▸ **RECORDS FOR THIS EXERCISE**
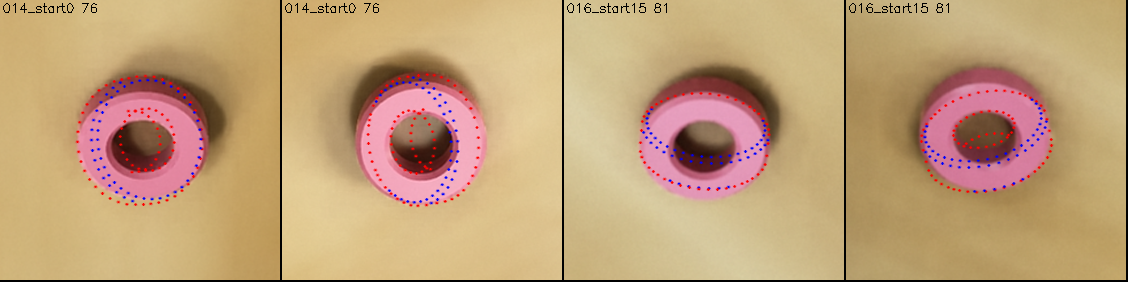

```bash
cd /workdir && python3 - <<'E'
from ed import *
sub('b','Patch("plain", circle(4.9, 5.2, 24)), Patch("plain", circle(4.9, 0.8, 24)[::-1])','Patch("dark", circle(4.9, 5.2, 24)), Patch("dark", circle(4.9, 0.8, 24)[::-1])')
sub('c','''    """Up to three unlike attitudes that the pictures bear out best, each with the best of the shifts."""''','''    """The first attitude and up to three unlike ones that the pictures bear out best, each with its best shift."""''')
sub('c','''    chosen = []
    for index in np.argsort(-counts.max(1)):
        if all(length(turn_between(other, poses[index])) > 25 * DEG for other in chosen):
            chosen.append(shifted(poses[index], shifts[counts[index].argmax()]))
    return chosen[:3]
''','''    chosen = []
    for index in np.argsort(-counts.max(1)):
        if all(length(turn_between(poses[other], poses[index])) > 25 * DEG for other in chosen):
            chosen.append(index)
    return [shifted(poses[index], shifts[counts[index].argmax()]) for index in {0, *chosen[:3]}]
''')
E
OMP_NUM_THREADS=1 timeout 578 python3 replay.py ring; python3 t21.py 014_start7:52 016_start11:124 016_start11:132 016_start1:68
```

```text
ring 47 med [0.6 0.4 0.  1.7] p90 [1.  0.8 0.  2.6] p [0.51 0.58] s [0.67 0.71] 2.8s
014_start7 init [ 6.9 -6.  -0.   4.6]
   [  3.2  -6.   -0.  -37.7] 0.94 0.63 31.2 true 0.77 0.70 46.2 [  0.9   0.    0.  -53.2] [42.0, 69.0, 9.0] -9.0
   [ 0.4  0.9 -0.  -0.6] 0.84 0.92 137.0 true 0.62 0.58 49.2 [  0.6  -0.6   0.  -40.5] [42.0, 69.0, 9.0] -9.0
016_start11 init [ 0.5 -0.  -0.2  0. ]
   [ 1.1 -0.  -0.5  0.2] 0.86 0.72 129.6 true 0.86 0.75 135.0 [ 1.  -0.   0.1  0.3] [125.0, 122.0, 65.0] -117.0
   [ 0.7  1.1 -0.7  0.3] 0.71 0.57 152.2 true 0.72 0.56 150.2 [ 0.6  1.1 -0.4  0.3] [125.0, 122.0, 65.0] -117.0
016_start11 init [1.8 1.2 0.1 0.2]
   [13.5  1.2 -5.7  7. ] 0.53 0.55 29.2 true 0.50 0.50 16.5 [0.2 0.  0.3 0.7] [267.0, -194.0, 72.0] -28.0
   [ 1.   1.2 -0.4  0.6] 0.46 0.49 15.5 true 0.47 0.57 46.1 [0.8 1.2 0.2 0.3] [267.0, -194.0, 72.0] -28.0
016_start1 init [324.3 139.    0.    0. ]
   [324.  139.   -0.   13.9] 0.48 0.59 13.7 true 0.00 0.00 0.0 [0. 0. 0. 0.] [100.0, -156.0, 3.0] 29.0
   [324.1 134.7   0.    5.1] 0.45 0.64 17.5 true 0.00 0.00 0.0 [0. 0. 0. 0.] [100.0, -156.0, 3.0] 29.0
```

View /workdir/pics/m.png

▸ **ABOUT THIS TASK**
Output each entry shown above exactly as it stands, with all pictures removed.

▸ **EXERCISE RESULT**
```bash
cd /workdir && python3 - <<'E'
from ed import *
sub('b','Patch("plain", circle(4.9, 5.2, 24)), Patch("plain", circle(4.9, 0.8, 24)[::-1])','Patch("dark", circle(4.9, 5.2, 24)), Patch("dark", circle(4.9, 0.8, 24)[::-1])')
sub('c','''    """Up to three unlike attitudes that the pictures bear out best, each with the best of the shifts."""''','''    """The first attitude and up to three unlike ones that the pictures bear out best, each with its best shift."""''')
sub('c','''    chosen = []
    for index in np.argsort(-counts.max(1)):
        if all(length(turn_between(other, poses[index])) > 25 * DEG for other in chosen):
            chosen.append(shifted(poses[index], shifts[counts[index].argmax()]))
    return chosen[:3]
''','''    chosen = []
    for index in np.argsort(-counts.max(1)):
        if all(length(turn_between(poses[other], poses[index])) > 25 * DEG for other in chosen):
            chosen.append(index)
    return [shifted(poses[index], shifts[counts[index].argmax()]) for index in {0, *chosen[:3]}]
''')
E
OMP_NUM_THREADS=1 timeout 578 python3 replay.py ring; python3 t21.py 014_start7:52 016_start11:124 016_start11:132 016_start1:68
```

```text
ring 47 med [0.6 0.4 0.  1.7] p90 [1.  0.8 0.  2.6] p [0.51 0.58] s [0.67 0.71] 2.8s
014_start7 init [ 6.9 -6.  -0.   4.6]
   [  3.2  -6.   -0.  -37.7] 0.94 0.63 31.2 true 0.77 0.70 46.2 [  0.9   0.    0.  -53.2] [42.0, 69.0, 9.0] -9.0
   [ 0.4  0.9 -0.  -0.6] 0.84 0.92 137.0 true 0.62 0.58 49.2 [  0.6  -0.6   0.  -40.5] [42.0, 69.0, 9.0] -9.0
016_start11 init [ 0.5 -0.  -0.2  0. ]
   [ 1.1 -0.  -0.5  0.2] 0.86 0.72 129.6 true 0.86 0.75 135.0 [ 1.  -0.   0.1  0.3] [125.0, 122.0, 65.0] -117.0
   [ 0.7  1.1 -0.7  0.3] 0.71 0.57 152.2 true 0.72 0.56 150.2 [ 0.6  1.1 -0.4  0.3] [125.0, 122.0, 65.0] -117.0
016_start11 init [1.8 1.2 0.1 0.2]
   [13.5  1.2 -5.7  7. ] 0.53 0.55 29.2 true 0.50 0.50 16.5 [0.2 0.  0.3 0.7] [267.0, -194.0, 72.0] -28.0
   [ 1.   1.2 -0.4  0.6] 0.46 0.49 15.5 true 0.47 0.57 46.1 [0.8 1.2 0.2 0.3] [267.0, -194.0, 72.0] -28.0
016_start1 init [324.3 139.    0.    0. ]
   [324.  139.   -0.   13.9] 0.48 0.59 13.7 true 0.00 0.00 0.0 [0. 0. 0. 0.] [100.0, -156.0, 3.0] 29.0
   [324.1 134.7   0.    5.1] 0.45 0.64 17.5 true 0.00 0.00 0.0 [0. 0. 0. 0.] [100.0, -156.0, 3.0] 29.0
```

View /workdir/pics/m.png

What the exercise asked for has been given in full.